I asked if it was possible that the tumour was benign, but the nurse would not answer in the affirmative. She would only repeat that they didn’t like the look of it. They have seen many, and know from the initial appearance what they are likely to be, and further tests are performed to confirm this initial suspicion, so I think it is pretty well certain to be malignant. She wouldn’t have said as much as she did had they not been pretty certain, and she said as much as she could under the circumstances, with sensitivity and honesty.
I asked her about my chronic mild anaemia, which I had always put down to bleeding from the bowel as a result of my colitis. She said that anaemia can be a symptom of bowel cancer.

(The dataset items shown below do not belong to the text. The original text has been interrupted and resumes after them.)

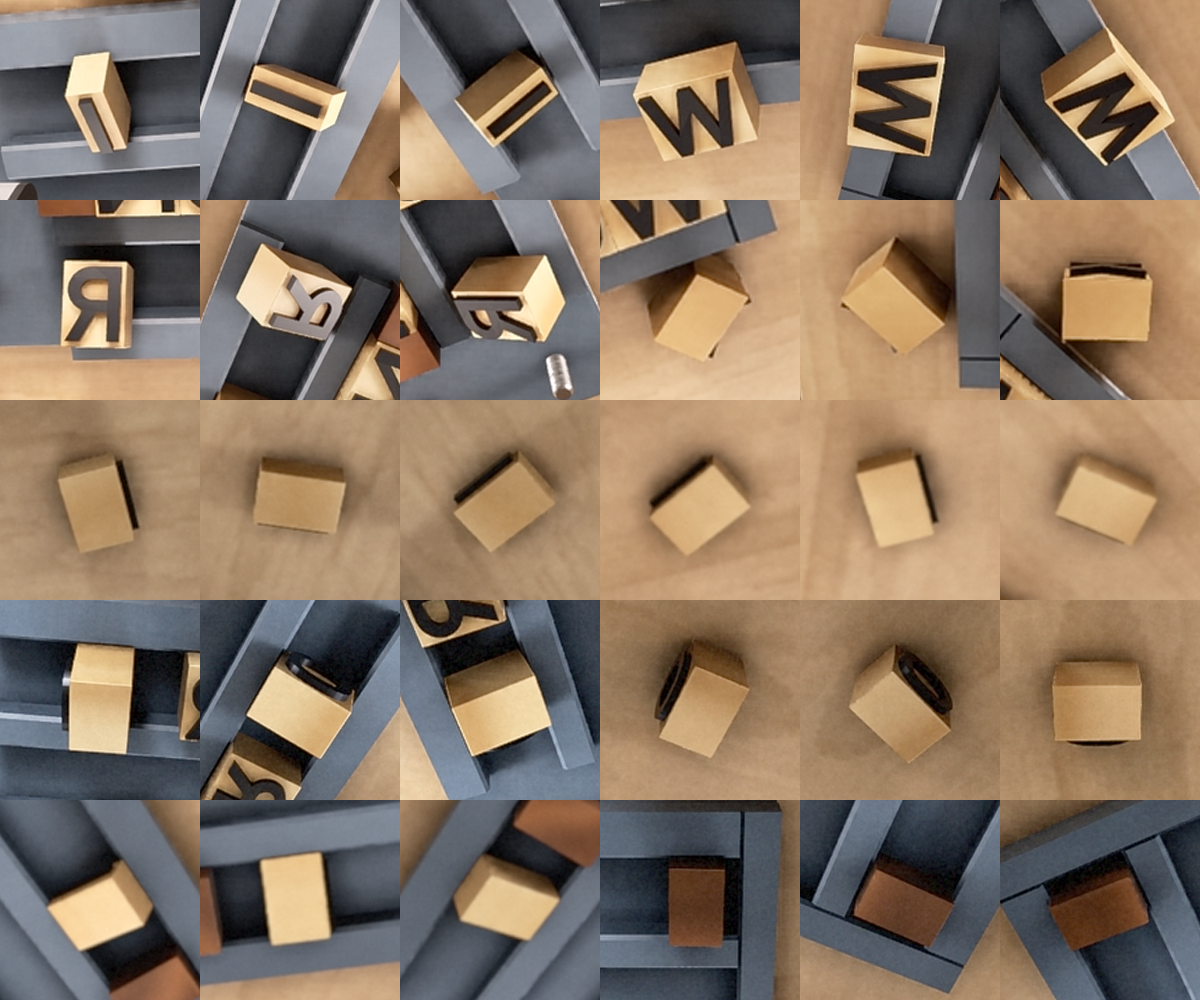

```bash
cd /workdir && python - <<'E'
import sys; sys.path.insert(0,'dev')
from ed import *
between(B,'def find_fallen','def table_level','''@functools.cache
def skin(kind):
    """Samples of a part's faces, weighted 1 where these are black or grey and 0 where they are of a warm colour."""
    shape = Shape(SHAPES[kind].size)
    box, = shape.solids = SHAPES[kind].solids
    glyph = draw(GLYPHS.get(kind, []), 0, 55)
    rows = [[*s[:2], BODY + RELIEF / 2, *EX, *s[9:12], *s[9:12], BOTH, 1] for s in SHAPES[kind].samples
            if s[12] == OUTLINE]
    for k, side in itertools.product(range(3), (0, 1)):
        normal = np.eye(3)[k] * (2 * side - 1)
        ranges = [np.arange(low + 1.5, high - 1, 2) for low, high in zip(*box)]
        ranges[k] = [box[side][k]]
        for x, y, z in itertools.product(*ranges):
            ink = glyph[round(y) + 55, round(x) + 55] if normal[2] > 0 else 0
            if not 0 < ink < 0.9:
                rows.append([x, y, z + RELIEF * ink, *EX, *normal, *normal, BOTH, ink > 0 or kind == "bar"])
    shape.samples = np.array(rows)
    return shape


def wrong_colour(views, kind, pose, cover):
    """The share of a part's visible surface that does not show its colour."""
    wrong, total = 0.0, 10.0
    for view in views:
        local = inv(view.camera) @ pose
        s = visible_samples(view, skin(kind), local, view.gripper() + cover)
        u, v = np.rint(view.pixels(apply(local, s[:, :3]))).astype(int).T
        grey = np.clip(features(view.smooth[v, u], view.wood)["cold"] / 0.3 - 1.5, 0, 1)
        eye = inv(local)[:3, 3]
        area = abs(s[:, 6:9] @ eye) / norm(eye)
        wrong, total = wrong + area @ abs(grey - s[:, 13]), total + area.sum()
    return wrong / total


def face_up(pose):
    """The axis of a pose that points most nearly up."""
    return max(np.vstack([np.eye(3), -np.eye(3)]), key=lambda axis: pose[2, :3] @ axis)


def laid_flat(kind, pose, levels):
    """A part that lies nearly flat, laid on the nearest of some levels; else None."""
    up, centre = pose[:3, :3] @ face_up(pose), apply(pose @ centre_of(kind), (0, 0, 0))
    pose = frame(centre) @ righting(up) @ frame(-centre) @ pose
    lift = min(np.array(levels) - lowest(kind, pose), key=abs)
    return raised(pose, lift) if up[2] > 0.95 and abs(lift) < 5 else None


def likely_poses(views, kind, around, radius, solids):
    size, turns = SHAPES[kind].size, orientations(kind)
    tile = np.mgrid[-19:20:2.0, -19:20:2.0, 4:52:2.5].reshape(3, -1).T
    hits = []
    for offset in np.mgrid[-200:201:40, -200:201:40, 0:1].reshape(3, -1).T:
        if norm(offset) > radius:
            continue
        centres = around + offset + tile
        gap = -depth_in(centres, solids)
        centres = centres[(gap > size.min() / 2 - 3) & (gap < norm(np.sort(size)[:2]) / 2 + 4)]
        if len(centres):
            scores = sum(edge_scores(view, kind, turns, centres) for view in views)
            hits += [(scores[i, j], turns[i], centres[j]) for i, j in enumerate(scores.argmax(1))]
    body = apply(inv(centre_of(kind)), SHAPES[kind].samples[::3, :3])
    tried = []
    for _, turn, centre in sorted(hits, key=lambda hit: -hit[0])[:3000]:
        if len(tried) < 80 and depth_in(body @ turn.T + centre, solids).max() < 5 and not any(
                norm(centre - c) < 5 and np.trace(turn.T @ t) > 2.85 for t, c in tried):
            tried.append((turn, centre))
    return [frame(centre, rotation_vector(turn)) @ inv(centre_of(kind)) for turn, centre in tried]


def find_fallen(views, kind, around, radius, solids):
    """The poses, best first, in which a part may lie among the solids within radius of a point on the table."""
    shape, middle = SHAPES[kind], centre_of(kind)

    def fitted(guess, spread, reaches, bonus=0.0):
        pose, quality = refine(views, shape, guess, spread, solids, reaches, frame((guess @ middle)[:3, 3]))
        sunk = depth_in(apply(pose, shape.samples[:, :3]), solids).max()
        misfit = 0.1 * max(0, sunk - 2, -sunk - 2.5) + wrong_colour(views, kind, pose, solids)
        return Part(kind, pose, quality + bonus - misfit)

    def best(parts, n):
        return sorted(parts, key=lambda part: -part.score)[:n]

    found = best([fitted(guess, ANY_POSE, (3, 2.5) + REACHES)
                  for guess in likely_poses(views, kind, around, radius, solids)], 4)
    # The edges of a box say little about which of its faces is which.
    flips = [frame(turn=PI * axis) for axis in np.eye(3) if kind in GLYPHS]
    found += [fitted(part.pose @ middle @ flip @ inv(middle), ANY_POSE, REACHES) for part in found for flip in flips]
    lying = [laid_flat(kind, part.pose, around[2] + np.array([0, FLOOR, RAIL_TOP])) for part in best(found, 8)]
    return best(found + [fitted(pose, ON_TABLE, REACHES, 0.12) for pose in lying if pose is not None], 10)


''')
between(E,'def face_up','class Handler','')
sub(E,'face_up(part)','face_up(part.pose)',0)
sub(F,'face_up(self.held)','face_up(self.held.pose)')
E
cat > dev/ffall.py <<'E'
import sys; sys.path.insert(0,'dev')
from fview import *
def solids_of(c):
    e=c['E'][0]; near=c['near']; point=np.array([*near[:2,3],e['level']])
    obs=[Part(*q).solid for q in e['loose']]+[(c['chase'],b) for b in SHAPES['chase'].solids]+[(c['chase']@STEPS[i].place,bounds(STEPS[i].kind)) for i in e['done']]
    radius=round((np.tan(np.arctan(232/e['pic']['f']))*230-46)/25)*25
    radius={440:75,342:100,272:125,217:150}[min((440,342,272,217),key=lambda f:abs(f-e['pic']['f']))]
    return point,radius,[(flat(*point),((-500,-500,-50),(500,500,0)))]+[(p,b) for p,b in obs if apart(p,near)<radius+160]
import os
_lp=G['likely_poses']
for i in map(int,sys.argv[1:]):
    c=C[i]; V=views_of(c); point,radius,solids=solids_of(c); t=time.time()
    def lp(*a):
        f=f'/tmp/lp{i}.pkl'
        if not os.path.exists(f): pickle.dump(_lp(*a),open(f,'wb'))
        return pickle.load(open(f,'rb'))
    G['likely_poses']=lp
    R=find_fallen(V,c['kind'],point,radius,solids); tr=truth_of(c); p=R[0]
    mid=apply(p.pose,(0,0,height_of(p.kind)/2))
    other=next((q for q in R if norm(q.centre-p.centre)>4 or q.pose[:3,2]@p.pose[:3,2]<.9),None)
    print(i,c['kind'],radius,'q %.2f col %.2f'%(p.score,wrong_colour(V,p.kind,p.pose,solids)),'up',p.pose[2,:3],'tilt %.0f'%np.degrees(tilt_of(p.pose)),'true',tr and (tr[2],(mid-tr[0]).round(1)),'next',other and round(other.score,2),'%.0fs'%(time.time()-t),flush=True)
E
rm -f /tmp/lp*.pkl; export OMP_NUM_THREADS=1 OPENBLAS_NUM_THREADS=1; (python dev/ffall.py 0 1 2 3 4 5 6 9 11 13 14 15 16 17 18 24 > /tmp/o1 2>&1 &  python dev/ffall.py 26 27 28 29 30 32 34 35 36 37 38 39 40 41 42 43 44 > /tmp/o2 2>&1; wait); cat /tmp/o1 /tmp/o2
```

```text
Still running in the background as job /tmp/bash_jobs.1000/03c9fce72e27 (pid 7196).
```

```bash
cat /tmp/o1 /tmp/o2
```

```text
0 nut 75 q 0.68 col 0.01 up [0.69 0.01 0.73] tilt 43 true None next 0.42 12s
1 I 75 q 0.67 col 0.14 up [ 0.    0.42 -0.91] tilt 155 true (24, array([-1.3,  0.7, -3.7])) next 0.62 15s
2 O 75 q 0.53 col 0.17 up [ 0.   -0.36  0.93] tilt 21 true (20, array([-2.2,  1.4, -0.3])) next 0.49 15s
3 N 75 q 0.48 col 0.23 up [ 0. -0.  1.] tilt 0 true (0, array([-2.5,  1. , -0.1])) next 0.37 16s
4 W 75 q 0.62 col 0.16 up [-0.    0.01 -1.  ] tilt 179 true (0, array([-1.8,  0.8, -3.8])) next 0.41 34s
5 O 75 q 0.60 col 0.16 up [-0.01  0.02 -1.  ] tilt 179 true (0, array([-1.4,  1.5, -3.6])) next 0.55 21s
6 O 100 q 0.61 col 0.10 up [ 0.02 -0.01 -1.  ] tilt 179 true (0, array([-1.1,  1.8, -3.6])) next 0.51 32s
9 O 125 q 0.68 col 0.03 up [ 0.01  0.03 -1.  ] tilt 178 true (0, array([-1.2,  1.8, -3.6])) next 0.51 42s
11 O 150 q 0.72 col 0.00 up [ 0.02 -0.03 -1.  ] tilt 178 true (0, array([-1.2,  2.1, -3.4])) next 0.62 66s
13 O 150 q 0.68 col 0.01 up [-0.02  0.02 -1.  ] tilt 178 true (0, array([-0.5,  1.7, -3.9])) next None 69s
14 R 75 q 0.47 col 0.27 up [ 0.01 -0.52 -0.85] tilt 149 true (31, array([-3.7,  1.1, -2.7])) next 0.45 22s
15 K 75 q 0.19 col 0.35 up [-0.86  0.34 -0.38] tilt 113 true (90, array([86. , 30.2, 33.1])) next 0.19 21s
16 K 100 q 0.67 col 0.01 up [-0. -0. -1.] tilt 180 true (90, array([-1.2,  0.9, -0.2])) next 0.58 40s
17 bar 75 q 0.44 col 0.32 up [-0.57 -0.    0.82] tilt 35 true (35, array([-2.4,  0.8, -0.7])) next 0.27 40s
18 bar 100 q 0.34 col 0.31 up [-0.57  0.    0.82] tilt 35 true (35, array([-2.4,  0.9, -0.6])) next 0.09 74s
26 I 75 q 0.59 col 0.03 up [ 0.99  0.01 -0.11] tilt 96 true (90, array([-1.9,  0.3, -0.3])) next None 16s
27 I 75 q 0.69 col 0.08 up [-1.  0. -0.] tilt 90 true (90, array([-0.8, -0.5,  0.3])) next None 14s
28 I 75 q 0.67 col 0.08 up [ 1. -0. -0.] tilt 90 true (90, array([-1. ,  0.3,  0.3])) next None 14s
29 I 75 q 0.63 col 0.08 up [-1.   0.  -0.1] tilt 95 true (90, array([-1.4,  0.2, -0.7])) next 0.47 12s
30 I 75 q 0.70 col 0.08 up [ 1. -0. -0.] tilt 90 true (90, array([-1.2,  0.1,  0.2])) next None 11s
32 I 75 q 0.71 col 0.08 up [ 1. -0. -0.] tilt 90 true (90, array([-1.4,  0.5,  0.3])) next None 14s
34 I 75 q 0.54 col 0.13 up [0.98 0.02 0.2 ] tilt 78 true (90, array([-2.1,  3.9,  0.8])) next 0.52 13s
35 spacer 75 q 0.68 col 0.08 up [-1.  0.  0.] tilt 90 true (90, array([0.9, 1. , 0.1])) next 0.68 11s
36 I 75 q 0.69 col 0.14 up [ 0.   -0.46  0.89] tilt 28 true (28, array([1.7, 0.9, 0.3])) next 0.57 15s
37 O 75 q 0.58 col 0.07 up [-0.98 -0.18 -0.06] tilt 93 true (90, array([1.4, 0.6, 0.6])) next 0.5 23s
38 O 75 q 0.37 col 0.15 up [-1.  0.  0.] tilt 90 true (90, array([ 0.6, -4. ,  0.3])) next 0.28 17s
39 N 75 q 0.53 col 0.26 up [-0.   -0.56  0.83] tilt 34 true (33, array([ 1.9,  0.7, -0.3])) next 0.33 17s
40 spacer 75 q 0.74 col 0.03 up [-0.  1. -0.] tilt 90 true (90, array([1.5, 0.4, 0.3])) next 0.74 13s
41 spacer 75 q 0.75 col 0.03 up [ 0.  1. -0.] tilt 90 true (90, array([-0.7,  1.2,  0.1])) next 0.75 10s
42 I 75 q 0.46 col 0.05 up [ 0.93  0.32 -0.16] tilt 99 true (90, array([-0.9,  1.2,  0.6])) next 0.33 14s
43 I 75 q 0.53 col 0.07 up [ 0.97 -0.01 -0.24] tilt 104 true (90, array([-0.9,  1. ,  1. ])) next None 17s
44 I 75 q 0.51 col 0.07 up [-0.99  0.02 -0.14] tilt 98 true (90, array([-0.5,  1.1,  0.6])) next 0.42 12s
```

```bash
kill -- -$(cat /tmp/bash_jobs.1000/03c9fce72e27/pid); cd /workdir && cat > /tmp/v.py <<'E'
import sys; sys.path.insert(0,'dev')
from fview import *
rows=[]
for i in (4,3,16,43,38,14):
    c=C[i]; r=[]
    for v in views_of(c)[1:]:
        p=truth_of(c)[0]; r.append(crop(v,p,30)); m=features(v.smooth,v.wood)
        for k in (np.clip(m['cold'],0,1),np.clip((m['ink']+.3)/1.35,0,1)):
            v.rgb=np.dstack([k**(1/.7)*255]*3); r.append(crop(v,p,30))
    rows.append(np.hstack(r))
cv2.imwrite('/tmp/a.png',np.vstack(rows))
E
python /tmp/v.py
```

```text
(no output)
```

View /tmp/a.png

I have certain things in my favour. One is the location of the problem area. The nurse said that this was the best position for it, because the affected section could most likely be removed, and the cut ends sewn together, without the need for a colostomy. Secondly, it may well be possible to remove it with keyhole surgery, which is a lot less traumatic and would involve a much shorter stay in hospital. Early diagnosis is also in my favour, of course, and it is likely that they will be able to remove it and I shall be fine. Only after the results of the forthcoming tests will they be able to decide on what treatment regimen will be necessary, and they will discuss this with us when the time comes.
Knowing all these positive things in my favour is a great help, of course, but this news is nonetheless a great shock. I need time to process it. I don’t know why one tends to think one is immune to such things, thinking it’s something other people get, but not me… we know that cancer is a very common disease and is no respecter of persons, so why should I be especially favoured and not get it? I think of all the people I know who live happy, prosperous and healthy lives and never have anything wrong with them, and here’s me with all these health problems, and putting up with Mum as well and it seems so unfair… But I am NOT going down that road, because everybody knows that at the average Pity Party there is only one guest – yourself!! I do feel very sorry for my poor darling hubby though – he’s had so much on his plate this past year, and this seems to be adding insult to injury, and I am the last person to want to add to his burdens. The poor man has only just retired, and has had hardly any opportunity to enjoy his new status, and now this…
I will keep you up to date with developments.